Boyraz, kimi zaman bazı öğrenci velilerinin çocuklarının psikolojisini olumsuz etkilediği iddiasıyla sınıflarında engelli çocuk bulunmasına itiraz ettiklerini kaydederek, "Bu durumda engelli ailesi ister istemez tartışmaya girebiliyor. Bazen tartışma kavga boyutuna varıyor" dedi.
"Dalgaya karşı verilen tepki de ağır oluyor"
Engelsiz Hayat Dayanışma Derneği Başkanı Adem Kuyumcu da engelli ailelerinde otomatikman bir savunma mekanizmasının geliştiğini kaydetti.

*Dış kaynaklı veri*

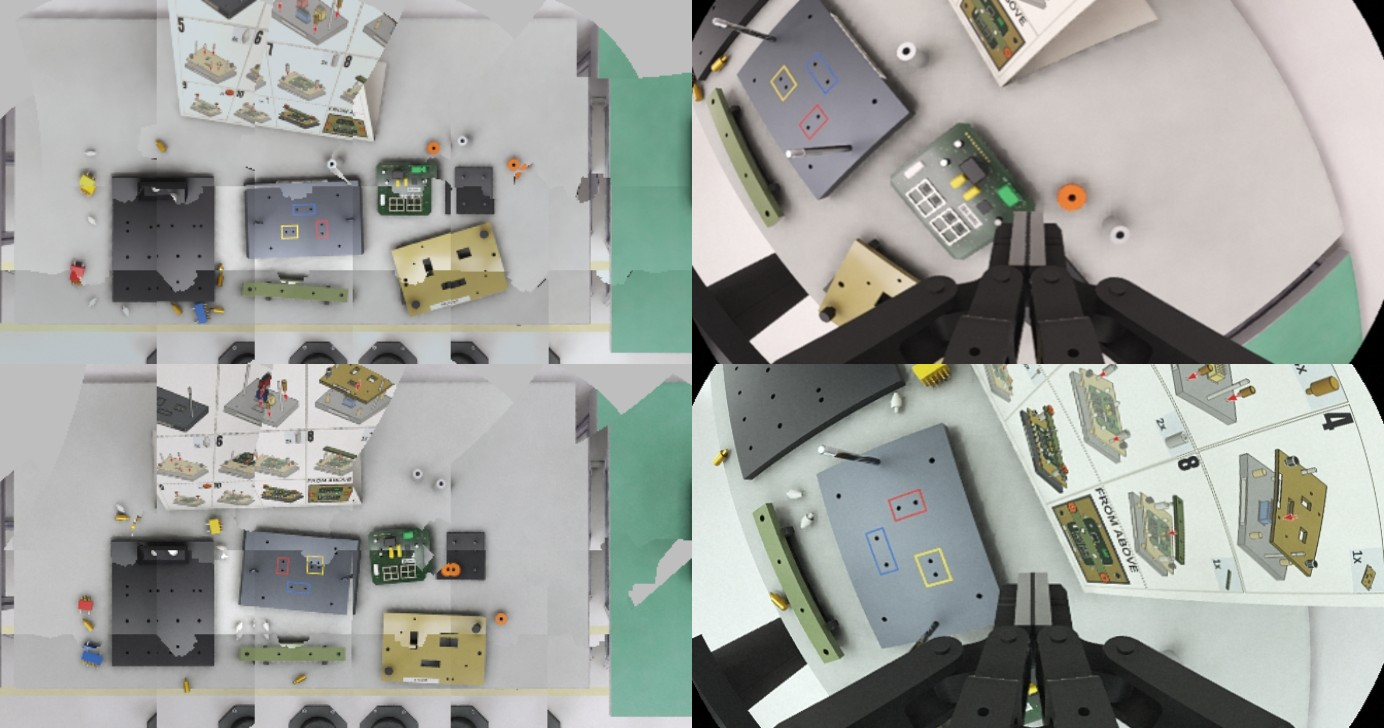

Vefat eden abisinin karşılaştığı durumu örnek vererek "Kendimden bildiğim için söylüyorum" diyen Kuyumcu şunları söyledi:
Kendini savunamayan bir yakınımla birisi dalga geçiyor. Ben onu savunmak için daha çok tepki veriyorum. Aynı zamanda bu kendisini savunamayan birine karşı yapılan kötülüğe karşı tepki. Psikolojik olarak savunma güdüsü o yakının kendisini savunamadığı için daha çok gelişiyor. Bu her yerde böyle. ABD'de de Almanya'da da böyle... Zaten engelli insanlarla dalga geçmek başlı başına bir suç. Ayrımcılığa giriyor, mobbinge giriyor. Anayasaya göre eşitlik ilkesine aykırı. Bunu yapanlar bütün bu ilkelere karşı bir davranış sergiliyorlar. O davranışa verilen tepki de ağır oluyor maalesef.
"Toplu taşımada ve okullarda da görüyoruz"
Ayrımcılık ve dalga gibi nedenlerle engelli yakınlarının sıklıkla tartışmalara karışabildiğini aktaran Adem Kuyumcu, "Toplumu bu konuda doğru şekilde eğitmek lazım. Bu davranışları bırakmaları lazım. Yoksa bunlar böyle devam eder. Size yansımayan daha hafif şekilde geçen çok fazla şey var. Bunu biz toplu taşımada da görüyoruz. Okullarda da görüyoruz" diyerek sözlerini tamamladı.